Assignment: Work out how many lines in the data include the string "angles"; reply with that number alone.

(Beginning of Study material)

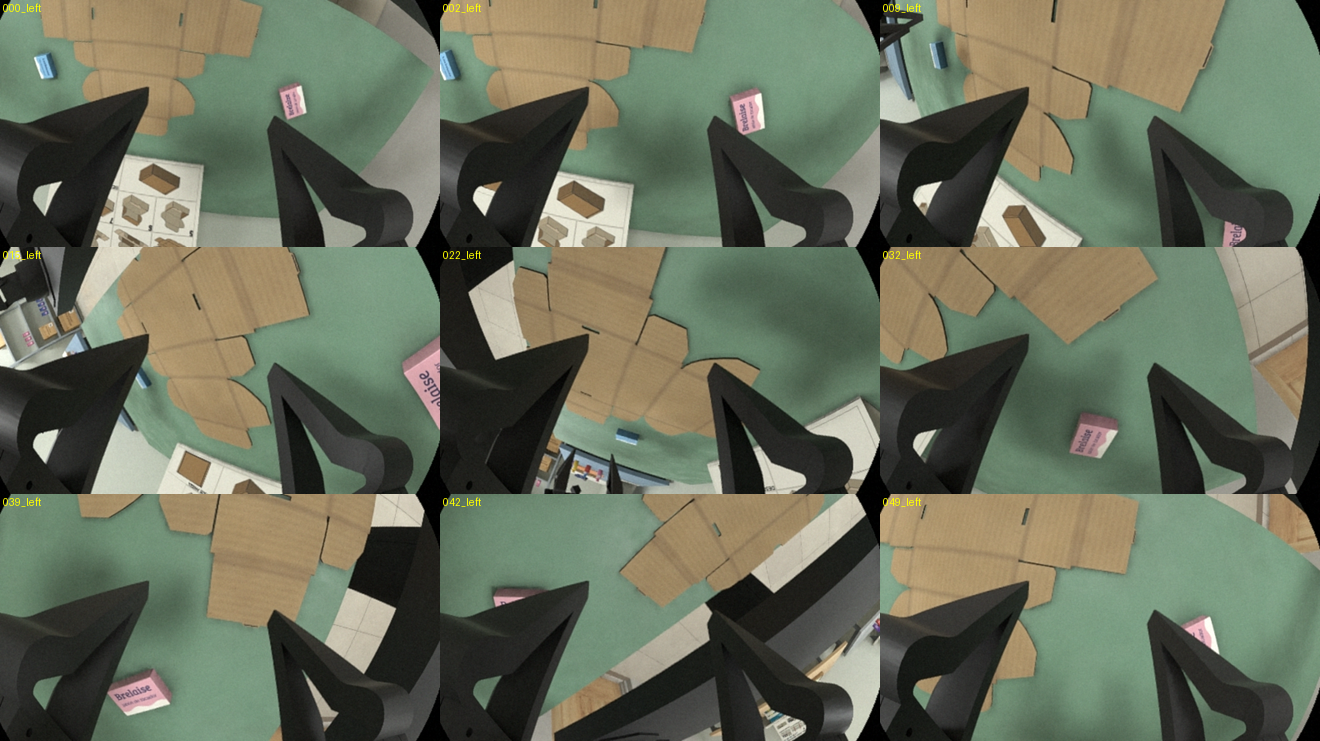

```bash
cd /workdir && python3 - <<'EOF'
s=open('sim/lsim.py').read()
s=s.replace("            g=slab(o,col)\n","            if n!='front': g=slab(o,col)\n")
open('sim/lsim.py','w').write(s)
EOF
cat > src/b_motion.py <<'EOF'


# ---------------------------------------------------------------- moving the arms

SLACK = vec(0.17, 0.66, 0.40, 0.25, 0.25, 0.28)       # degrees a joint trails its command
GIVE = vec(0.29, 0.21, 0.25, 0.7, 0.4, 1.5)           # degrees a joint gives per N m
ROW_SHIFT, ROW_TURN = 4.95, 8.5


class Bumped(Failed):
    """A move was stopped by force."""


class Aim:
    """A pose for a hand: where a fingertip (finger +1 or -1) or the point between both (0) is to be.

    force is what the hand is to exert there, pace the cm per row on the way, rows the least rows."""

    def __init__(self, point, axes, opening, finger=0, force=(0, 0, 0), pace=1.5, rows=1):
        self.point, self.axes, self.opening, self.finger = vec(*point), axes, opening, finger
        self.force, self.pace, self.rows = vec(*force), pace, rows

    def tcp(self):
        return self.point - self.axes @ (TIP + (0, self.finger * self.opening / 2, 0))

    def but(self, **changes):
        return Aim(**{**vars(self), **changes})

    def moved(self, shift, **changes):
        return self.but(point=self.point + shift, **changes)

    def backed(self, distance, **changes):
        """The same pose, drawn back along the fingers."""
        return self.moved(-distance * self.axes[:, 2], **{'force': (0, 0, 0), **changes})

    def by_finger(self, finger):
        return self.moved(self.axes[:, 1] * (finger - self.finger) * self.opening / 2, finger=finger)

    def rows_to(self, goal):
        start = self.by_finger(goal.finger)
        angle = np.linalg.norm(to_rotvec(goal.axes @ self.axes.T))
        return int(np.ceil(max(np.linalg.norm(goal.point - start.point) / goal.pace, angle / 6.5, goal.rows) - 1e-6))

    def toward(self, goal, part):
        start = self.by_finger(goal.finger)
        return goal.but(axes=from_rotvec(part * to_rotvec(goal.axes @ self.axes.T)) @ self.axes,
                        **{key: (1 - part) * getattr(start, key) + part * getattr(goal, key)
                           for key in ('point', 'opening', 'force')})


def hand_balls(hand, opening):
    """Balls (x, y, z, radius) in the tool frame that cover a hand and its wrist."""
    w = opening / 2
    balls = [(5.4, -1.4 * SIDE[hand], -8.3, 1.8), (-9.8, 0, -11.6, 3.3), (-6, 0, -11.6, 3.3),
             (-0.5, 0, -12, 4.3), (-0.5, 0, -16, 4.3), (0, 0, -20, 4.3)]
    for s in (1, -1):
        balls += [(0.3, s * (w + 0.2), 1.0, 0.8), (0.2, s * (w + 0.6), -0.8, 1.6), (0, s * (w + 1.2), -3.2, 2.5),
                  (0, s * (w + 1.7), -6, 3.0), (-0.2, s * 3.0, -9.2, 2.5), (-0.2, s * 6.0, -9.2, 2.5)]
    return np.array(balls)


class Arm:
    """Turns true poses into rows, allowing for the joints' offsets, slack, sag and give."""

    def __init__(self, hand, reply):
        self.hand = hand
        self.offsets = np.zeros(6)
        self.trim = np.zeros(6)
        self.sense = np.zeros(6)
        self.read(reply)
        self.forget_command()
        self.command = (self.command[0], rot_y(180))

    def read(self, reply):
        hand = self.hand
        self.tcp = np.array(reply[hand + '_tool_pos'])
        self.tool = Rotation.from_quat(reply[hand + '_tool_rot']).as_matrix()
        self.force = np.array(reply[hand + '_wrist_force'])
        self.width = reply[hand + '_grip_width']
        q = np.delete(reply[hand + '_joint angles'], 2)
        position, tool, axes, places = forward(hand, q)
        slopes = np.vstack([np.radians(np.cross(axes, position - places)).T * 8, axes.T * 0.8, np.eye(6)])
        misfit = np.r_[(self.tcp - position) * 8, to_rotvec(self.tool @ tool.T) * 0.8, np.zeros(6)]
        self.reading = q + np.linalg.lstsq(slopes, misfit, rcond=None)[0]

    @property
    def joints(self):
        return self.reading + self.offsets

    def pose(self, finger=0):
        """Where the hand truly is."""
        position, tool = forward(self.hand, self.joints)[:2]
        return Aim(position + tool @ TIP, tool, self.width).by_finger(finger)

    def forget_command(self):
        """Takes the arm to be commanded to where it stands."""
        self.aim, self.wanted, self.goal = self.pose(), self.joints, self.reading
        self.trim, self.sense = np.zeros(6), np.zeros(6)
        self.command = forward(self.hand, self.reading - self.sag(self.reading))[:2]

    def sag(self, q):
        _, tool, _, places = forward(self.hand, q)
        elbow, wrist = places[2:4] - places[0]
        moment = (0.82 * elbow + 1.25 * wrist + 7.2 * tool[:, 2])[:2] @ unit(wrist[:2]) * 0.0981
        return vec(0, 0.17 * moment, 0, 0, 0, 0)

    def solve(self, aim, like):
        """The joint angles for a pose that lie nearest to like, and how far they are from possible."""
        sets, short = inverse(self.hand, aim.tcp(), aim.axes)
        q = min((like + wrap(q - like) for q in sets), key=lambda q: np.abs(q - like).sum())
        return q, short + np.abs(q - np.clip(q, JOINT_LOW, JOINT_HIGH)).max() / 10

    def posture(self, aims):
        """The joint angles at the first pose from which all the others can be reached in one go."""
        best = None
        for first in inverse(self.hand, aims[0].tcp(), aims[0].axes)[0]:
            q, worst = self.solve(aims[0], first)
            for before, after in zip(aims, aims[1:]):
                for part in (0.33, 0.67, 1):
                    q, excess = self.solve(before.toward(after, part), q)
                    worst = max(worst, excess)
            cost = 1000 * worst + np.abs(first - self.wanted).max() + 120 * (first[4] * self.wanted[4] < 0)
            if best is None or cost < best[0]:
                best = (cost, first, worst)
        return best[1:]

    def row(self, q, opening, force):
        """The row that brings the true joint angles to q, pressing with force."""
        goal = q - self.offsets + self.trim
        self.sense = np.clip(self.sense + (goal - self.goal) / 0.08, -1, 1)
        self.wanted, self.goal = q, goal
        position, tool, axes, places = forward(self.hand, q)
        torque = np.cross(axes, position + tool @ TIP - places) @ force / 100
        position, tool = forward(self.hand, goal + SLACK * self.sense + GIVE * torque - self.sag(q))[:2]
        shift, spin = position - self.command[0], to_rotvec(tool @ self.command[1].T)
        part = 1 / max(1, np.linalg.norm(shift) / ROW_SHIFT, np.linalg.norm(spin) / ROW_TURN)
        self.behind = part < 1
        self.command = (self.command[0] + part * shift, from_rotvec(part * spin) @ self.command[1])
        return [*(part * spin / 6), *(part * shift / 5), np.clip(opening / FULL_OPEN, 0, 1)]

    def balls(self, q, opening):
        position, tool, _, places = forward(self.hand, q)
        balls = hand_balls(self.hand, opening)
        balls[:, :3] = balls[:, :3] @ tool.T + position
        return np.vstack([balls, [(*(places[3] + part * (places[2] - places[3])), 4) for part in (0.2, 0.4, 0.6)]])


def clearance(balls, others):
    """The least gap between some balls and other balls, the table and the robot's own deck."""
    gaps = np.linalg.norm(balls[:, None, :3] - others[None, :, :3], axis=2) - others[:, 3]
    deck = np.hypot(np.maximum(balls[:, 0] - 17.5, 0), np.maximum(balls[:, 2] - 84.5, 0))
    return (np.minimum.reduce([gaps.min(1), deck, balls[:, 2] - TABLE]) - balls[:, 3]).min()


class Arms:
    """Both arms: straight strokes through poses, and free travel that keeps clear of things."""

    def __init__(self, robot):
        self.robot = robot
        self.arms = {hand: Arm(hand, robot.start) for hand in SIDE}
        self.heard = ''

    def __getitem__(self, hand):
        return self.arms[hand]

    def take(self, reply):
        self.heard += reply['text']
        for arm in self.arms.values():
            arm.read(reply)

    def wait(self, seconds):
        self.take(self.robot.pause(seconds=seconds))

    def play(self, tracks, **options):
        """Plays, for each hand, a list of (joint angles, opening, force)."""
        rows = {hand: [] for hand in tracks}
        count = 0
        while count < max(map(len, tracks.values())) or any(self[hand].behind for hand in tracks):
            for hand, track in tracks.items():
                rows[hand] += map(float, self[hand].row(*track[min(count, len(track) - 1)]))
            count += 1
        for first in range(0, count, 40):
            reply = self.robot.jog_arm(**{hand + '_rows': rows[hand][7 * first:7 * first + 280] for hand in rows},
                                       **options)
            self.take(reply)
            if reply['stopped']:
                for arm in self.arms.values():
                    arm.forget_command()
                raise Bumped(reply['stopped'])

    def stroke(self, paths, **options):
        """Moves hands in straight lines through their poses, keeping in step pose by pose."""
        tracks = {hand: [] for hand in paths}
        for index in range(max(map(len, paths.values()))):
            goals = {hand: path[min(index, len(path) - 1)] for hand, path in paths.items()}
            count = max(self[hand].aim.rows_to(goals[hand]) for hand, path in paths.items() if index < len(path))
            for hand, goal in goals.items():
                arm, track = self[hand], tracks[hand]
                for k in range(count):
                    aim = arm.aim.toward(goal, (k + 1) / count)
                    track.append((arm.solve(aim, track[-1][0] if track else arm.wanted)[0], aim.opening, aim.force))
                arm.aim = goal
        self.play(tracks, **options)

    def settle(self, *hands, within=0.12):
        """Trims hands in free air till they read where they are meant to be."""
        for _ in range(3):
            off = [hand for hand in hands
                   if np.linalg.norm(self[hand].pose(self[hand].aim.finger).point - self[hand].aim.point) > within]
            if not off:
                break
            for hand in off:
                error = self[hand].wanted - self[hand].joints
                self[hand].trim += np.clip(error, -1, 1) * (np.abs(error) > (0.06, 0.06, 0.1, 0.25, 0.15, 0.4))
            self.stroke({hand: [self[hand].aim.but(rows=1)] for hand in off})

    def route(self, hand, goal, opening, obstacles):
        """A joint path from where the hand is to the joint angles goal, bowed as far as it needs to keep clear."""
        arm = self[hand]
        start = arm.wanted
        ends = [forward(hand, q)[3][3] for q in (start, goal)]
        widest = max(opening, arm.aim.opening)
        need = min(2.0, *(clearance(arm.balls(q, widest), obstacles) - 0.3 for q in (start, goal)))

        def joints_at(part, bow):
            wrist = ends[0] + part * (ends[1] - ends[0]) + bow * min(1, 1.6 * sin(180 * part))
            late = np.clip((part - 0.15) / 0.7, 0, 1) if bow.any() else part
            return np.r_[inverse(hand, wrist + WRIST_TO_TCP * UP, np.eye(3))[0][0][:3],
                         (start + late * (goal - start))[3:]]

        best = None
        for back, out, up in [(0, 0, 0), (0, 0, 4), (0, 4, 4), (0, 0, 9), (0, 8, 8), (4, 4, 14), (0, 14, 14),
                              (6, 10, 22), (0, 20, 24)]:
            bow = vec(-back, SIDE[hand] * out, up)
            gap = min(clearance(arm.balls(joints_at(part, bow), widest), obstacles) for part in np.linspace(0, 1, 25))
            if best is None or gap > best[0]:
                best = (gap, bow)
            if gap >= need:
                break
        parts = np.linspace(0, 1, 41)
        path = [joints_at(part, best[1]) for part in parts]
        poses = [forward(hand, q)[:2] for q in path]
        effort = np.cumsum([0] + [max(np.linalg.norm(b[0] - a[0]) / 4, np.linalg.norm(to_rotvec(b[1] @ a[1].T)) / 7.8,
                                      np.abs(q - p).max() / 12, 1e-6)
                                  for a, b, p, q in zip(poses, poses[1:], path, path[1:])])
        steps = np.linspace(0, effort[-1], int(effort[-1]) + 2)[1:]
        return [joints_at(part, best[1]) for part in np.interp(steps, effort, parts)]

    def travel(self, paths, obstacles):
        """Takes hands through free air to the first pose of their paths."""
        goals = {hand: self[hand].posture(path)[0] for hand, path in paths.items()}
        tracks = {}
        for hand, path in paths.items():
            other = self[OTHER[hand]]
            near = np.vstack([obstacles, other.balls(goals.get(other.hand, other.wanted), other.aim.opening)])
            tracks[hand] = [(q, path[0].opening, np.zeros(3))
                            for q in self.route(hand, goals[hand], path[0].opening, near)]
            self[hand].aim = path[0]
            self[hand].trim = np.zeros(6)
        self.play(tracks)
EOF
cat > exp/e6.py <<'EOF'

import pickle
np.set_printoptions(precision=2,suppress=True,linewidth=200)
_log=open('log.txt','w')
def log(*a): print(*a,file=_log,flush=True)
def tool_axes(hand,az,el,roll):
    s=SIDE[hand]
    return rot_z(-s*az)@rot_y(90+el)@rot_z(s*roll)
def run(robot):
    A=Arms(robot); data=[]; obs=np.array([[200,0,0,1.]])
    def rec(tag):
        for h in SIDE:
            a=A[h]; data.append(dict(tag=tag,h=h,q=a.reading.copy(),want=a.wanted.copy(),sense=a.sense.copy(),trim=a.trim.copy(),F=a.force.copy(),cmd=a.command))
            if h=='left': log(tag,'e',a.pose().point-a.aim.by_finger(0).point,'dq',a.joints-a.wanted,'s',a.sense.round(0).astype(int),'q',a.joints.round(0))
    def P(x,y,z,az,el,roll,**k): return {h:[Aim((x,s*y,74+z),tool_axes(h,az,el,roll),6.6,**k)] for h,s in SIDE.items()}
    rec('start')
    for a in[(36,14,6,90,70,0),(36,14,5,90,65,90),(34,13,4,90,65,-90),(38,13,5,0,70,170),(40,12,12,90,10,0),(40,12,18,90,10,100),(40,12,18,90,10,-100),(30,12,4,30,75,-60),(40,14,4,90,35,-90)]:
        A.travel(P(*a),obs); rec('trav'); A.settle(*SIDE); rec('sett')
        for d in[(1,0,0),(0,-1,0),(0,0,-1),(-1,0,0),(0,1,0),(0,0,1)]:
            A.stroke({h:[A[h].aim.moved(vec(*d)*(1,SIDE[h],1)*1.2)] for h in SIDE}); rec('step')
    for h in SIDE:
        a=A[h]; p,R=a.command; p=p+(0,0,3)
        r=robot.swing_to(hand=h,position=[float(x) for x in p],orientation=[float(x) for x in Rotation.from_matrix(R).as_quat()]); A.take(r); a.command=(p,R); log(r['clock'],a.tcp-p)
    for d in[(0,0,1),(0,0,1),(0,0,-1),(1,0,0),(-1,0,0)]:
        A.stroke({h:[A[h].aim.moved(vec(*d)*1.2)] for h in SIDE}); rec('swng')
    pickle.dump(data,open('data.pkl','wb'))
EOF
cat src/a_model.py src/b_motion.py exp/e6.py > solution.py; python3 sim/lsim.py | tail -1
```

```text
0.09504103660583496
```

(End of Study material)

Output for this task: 6